Tuesday, September 18, 2012

Locked out

This morning I was out of the flat and running by 6:30; I didn't feel exactly wonderful after eating a plate of tofu as big as my head yesterday, but I had intervals to run. As I made my way to the river I felt dreadful; sluggish, hardly capable of putting one foot before the other. I pressed on.

As I exitted Clarke Quay, I picked up the pace. I had to fight to get myself up to speed, but I ran a kilometre in 4:12, and then slowed down to recover for a minute before my second interval.

As I jogged along, I thought how good it would have been if I'd packed a carbo-gel in my back pocket - I was only drinking tapwater today, and that might have been partly to blame for my dearth of energy. And then the horrid realisation hit me: I had forgotten to put my doorkey in my shorts.

It was 6:52 by then. Even if I sprinted as hard as I had ever run, my wife would be long gone by the time I got home, and the door would still be locked. I tried to run another hard kilometre, but knowing I had no breakfast at the end of it meant I couldn't push myself and soon I was back to trotting again. Running is all about future breakfasts.

I got slower and slower, until I was barely trundling back through Clarke Quay. As well as the satin pineapple outside our block of flats, there's been a celebration of Mid-Autumn Festival in the shape of unconvincing animal effigies by the river. Most are wearing clothes, apart from a bare-breasted pig who seemed to be leering like a porcine Page 3 girl as I staggered past. To be locked out and then imagine oneself harassed by a fake sow is a horrible way to start the day.

I got home, and I saw my wife had left the gate ajar. Hope sprang in my mind, only to be deleted as I discovered the front door itself was well and truly locked. I swore, then walked up to the office, where I had to sit on the pavement until a colleague let me in. At least this time I managed to make my conference call, rather than be lost somewhere near Tanglin Mall.

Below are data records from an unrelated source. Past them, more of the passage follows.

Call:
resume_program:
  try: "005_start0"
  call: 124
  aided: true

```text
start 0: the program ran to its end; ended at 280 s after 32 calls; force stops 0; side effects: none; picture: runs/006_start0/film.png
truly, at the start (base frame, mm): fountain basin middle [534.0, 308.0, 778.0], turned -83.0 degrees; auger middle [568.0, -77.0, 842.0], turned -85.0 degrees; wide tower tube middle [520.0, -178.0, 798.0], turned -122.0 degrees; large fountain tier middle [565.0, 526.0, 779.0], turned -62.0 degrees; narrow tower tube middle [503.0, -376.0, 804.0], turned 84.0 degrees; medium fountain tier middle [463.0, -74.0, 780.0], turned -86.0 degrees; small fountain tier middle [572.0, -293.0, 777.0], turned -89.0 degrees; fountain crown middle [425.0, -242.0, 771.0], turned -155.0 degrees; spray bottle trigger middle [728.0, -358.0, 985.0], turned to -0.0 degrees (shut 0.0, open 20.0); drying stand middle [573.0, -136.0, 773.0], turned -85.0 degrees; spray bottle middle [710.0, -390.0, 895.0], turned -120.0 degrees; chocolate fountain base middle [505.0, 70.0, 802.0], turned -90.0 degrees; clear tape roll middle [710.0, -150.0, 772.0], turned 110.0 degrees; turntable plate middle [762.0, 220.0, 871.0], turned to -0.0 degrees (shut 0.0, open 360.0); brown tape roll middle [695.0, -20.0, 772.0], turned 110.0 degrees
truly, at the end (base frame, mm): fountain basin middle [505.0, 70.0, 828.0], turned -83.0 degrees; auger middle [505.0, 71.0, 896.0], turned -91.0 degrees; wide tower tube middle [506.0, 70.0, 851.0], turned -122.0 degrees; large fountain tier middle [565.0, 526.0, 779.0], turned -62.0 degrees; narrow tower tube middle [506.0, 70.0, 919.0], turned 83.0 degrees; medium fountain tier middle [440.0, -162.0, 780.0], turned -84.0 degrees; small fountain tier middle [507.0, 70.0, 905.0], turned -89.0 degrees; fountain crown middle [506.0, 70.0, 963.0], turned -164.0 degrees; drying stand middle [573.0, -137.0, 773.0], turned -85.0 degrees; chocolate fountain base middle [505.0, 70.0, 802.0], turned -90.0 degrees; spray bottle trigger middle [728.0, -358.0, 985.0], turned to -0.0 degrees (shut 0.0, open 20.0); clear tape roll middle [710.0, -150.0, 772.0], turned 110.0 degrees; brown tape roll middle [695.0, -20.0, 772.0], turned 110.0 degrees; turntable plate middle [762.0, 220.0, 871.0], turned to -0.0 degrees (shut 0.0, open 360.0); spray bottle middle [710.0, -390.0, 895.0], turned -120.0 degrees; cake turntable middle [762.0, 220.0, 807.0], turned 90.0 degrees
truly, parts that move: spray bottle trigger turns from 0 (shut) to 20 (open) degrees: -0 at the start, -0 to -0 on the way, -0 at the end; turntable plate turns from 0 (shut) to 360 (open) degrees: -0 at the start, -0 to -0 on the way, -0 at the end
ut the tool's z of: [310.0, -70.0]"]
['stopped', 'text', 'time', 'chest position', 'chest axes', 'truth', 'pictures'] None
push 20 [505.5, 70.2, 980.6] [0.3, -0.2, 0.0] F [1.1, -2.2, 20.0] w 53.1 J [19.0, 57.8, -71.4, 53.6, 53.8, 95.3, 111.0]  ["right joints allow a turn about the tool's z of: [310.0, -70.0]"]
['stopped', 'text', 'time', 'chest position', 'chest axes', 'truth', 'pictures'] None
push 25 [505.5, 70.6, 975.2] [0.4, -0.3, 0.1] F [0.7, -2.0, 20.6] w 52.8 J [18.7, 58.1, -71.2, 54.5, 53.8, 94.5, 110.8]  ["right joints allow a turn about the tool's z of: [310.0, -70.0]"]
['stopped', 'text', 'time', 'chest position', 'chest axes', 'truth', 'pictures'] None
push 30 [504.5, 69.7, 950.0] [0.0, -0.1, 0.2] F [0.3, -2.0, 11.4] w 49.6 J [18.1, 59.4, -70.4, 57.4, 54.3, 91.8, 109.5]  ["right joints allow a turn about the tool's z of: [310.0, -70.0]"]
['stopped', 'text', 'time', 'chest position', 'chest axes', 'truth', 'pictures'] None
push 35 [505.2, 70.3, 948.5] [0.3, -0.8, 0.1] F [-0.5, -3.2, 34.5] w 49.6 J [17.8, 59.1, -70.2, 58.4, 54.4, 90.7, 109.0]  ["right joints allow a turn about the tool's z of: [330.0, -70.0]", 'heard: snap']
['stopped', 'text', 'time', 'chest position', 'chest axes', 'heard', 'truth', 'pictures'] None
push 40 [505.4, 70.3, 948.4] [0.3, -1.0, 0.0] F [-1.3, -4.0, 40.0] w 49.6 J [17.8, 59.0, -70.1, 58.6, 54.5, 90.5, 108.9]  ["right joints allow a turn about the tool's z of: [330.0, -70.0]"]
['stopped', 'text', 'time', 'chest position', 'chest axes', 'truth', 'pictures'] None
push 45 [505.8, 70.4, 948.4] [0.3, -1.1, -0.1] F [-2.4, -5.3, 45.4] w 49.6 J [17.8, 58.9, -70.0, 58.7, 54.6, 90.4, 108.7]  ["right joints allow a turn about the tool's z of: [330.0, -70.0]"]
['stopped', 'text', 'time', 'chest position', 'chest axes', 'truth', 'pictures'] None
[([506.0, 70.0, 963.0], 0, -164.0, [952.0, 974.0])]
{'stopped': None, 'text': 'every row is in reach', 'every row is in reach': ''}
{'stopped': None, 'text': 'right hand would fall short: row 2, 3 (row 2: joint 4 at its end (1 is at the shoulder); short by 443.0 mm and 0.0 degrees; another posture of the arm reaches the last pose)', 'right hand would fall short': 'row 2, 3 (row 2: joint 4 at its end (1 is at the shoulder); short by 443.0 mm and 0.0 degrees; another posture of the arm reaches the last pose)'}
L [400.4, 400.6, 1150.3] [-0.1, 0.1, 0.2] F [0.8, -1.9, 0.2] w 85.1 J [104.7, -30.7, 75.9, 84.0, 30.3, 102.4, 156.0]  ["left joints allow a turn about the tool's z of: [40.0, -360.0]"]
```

After that, I assumed my parents might be awake, so I went to their hotel to borrow some clothes and beg some cash. I am always surprised when I enter a civilised environment quite how badly I stink. It's one thing to be sweating your way through Chinatown. It's quite another to be uncontrollably churning out pheromones as you drip on the polished floor of a 4-star hotel, guests and staff alike staring at you, appalled.

I ate at Starbucks; it was awful. I needed that breakfast that lingered in the fridge at home; before midday I was so tired I could hardly stand, but still had a day of budgets and forecasts to rummage through. At six, I'd had enough and walked home, and then had to wait another ten minutes for my wife to return and let me in.

I'll not forget my keys again for a while.